23 de enero de 2021

Aldeavieja: cuentos y leyendas. "La noche"

 

           Era una noche espléndida de verano, de esas que hay a finales de julio; la luna llena iluminaba las viejas piedras casi como si fuera de día; sentados en dos lápidas de granito, que en otro tiempo sirvieron para cubrir alguna sepultura, rodeábamos a Chito que, con gesto serio, como si lo estuviera viviendo, nos contaba una de esas historias de miedo, o simplemente de misterio, con las que acostumbrábamos a pasar el rato en aquellas maravillosas jornadas de vacaciones en el pueblo. 




          Estábamos junto a la ermita de San Cristóbal, vamos… junto a lo que quedaba de ella, paredes sin techo, con las piedras caídas a sus pies… sólo quedaba el ábside que cubría el altar mayor y unas bonitas escaleras de piedra que, un día, llevaron al coro que se levantaba a los pies de la nave principal; la luz de la luna iba iluminando, como un foco que se desplazara lento… lento, los arcos de piedra labrada que, en su momento, separaban las dos naves; en la unión de ambos arcos, un escudo de piedra, que contenía un sol, iba apareciendo poco a poco hasta parecer que cobraba vida y resplandecía con un brillo que saliera de su interior.

          Con una sonrisa, que queríamos que pareciera incrédula, seguíamos con atención las palabras que surgían, lentas y solemnes, de su boca; no hacía frío, ni siquiera esa leve brisa que a veces se agradece en esas noches que parecen de fuego; no obstante, mirábamos furtivos a los rincones en sombra y, sin darnos cuenta, íbamos estrechando el cerco en torno al narrador, mientras un leve escalofrío nos acariciaba la nuca como si una mano invisible nos acompañara.

          Chito seguía con su historia:

          “La noche no podía ser más fría, sentado a la mesa de la cocina, me afanaba, inclinado sobre el blanco papel, en intentar escribir algo notable o, por lo menos, entretenido.

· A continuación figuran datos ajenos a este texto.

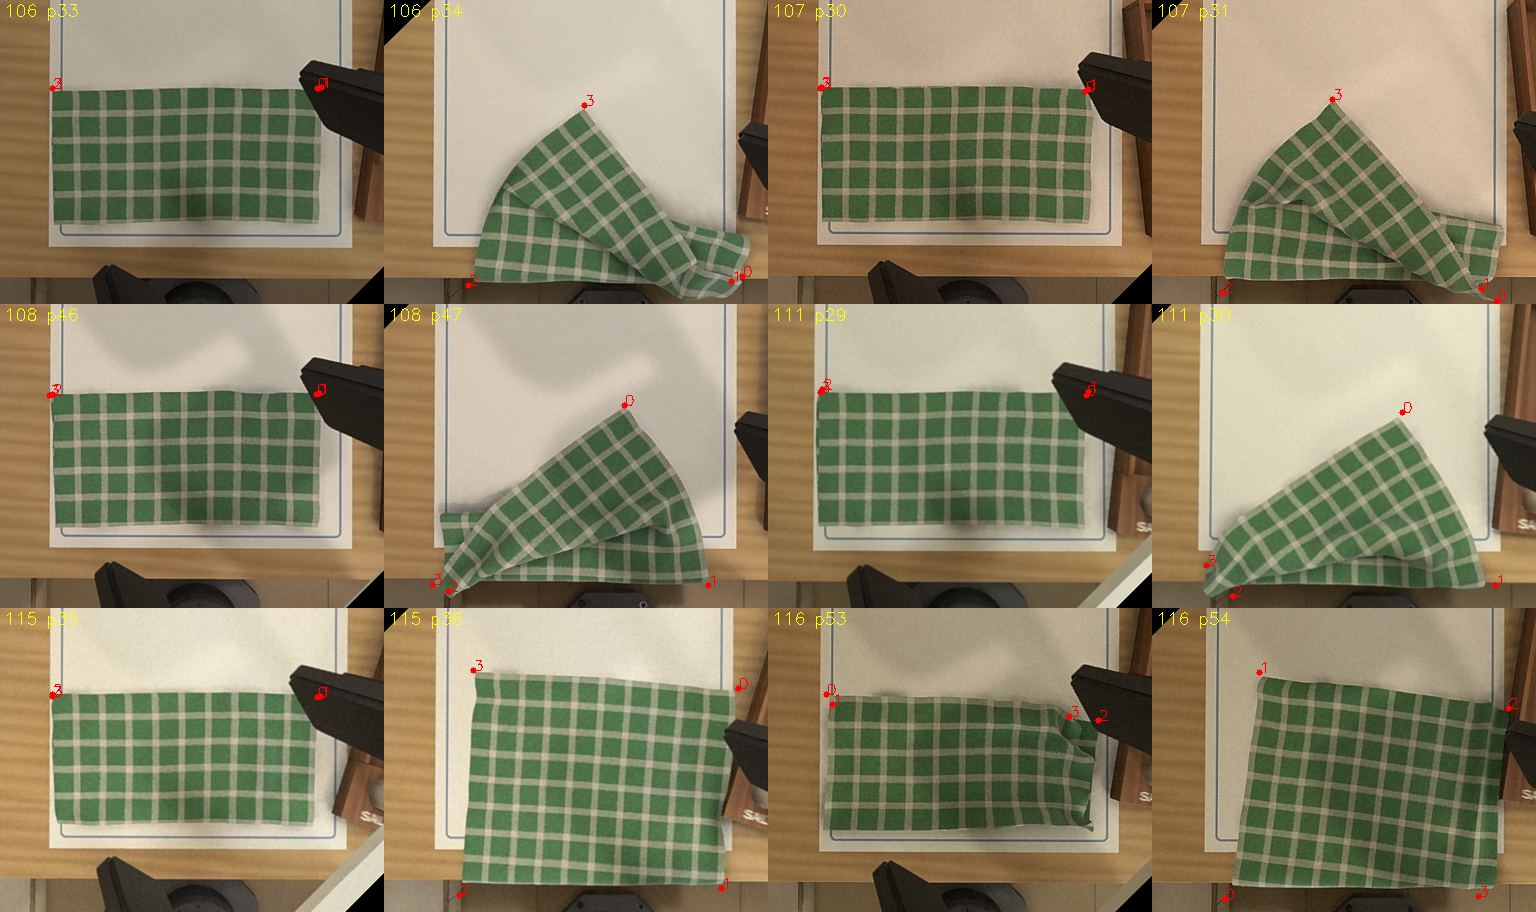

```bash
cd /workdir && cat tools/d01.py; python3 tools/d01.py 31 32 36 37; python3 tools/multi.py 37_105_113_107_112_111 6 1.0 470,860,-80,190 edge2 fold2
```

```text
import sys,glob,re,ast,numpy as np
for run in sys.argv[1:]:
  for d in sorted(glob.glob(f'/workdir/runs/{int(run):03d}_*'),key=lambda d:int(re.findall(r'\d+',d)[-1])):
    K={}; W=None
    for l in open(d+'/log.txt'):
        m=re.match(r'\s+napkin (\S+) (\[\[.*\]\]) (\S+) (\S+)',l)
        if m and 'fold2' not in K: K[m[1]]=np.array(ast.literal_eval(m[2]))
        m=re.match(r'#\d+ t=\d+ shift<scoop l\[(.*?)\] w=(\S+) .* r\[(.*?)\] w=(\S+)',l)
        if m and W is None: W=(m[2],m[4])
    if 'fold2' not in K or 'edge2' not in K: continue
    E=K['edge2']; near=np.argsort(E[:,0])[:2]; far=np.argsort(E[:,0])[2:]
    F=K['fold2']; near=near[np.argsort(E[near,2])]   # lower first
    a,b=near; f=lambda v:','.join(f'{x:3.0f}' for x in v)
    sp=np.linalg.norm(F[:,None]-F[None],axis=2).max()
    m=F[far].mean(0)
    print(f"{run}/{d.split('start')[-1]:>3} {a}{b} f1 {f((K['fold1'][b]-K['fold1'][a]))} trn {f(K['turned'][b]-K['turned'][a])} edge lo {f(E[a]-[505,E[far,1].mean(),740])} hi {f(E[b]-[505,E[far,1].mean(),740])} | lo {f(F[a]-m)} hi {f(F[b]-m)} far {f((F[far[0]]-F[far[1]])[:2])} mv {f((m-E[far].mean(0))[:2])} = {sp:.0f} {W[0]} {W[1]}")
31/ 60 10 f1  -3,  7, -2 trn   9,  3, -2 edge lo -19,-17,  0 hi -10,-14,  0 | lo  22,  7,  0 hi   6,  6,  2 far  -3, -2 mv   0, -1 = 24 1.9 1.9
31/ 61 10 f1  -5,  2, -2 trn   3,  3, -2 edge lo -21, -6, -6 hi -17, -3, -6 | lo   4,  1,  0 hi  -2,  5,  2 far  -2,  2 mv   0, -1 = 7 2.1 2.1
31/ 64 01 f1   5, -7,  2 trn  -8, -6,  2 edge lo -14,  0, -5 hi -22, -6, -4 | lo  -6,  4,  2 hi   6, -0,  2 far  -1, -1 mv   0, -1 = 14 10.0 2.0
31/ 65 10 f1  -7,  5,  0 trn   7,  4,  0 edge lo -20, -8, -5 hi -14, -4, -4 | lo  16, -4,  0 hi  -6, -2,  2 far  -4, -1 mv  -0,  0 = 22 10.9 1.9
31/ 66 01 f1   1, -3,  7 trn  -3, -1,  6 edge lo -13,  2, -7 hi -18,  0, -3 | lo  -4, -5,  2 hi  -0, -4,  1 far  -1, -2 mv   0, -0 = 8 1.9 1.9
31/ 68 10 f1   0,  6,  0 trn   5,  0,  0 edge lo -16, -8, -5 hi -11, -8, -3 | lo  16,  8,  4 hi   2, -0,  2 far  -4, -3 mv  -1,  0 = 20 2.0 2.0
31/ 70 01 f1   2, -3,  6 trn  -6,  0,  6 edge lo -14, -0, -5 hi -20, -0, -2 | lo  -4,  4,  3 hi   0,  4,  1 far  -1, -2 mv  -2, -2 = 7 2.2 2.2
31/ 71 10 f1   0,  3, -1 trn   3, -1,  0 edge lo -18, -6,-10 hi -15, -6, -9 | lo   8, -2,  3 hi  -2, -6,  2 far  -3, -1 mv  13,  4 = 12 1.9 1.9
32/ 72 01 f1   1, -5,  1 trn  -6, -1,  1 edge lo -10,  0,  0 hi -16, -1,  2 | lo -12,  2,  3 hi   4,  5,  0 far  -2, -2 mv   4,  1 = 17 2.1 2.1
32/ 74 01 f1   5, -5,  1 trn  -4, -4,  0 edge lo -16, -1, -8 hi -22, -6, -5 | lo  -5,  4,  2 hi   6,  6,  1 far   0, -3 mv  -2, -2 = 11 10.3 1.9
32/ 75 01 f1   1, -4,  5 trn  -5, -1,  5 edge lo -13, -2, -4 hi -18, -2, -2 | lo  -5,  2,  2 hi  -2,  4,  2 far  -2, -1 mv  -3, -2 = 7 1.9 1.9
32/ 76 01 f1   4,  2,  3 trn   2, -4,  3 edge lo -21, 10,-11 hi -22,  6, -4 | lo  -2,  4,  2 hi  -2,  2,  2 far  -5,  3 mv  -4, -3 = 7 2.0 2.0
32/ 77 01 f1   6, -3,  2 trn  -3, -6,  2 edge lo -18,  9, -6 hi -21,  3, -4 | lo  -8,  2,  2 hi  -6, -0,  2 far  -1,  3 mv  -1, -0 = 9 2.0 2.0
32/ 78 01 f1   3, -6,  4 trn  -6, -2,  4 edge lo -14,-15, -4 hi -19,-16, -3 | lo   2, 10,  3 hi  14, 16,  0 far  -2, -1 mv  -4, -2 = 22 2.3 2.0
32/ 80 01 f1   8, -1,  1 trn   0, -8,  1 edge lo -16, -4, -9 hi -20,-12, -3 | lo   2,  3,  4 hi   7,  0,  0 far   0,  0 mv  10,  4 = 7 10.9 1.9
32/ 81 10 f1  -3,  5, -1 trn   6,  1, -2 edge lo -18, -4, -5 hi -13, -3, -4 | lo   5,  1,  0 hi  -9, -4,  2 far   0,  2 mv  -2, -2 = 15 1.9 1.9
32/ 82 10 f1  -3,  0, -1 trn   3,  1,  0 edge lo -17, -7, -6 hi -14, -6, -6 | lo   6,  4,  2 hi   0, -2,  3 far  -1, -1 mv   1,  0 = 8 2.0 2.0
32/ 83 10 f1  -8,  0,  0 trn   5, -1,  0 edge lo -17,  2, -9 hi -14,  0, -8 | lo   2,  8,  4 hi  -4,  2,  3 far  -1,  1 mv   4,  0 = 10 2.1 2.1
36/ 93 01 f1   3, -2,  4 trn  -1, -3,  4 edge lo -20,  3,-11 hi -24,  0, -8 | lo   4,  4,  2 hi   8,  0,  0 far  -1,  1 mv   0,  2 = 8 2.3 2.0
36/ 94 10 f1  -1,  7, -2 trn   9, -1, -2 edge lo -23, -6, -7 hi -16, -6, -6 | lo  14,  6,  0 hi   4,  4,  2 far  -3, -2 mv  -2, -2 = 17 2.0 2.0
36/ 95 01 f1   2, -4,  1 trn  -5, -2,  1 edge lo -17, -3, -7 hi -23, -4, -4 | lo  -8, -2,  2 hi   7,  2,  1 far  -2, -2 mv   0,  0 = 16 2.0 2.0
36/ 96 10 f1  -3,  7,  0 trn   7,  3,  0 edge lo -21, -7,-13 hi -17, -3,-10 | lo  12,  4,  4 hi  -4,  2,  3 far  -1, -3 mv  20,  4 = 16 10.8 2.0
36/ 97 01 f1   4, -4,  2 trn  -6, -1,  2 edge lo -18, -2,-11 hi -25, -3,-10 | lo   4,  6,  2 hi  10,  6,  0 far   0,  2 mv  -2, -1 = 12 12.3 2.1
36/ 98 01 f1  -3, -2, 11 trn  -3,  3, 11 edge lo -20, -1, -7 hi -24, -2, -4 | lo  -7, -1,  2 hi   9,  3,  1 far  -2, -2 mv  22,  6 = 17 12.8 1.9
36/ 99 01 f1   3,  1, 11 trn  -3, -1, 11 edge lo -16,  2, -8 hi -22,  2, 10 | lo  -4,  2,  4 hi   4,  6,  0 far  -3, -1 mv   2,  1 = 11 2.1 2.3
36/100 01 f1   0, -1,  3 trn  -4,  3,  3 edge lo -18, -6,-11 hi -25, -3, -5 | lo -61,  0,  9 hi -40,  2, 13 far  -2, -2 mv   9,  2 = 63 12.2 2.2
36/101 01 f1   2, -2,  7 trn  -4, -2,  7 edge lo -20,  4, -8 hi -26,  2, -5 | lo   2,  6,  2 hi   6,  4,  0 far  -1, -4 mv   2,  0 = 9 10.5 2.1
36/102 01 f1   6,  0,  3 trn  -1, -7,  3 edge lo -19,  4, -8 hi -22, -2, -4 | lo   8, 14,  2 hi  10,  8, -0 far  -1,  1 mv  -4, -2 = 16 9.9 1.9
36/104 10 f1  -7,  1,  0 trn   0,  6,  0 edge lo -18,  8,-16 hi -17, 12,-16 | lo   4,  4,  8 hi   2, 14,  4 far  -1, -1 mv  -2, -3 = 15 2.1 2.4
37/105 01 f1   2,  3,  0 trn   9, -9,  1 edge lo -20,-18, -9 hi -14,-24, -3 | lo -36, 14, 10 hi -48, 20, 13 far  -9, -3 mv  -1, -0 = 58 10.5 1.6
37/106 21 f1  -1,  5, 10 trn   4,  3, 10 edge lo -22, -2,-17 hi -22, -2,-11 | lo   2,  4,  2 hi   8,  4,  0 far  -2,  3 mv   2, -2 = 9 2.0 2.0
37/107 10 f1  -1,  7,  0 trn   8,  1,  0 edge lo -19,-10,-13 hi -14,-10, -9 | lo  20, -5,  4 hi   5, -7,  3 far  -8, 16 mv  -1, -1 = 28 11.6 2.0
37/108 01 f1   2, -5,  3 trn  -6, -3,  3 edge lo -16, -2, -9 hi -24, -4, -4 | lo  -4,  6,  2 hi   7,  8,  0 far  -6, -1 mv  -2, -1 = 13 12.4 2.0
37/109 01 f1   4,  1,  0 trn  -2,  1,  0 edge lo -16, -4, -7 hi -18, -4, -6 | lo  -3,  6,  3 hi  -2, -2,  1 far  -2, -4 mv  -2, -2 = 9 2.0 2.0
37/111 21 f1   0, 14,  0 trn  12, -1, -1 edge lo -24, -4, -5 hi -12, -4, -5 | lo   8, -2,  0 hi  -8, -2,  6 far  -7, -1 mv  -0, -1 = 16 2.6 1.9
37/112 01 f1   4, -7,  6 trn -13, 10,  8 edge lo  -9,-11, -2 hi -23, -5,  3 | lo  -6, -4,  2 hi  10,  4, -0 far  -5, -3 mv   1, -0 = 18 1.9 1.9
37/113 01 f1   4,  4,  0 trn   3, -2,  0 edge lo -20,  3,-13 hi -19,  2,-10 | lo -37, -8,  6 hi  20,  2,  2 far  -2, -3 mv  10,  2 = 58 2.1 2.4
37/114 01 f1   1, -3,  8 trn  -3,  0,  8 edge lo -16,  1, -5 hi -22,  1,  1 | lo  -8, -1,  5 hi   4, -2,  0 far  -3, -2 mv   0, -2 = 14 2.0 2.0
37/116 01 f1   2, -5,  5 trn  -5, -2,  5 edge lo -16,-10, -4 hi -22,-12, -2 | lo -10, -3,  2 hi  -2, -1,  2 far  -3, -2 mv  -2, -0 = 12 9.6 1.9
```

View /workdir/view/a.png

La verdad es que mi mirada se iba más hacia las llamas que bailoteaban en la chimenea que hacia las pocas palabras que, negro sobre blanco, había podido escribir.

          Por la ventana se colaba el silbido del aire (más bien aullido) y eso hacía que me entusiasmara más el calor de los leños ardiendo que los posibles caminos que mi hipotética historia podía utilizar; claro, un camino significa que hay un destino y, la verdad, yo no tenía ningún fin, ninguna meta, ni siquiera tenía el itinerario por el que podía discurrir ningún camino.

          De todas maneras había algo, alguna cosa o… esencia, o algo así, que impedía, junto con los fenómenos atmosféricos del exterior, el que yo me concentrase en alguna historia o idea que pudiera, más o menos pronto, desarrollar y que lograra hacer que alguien, cuantos más mejor, enfocaran su atención en ella.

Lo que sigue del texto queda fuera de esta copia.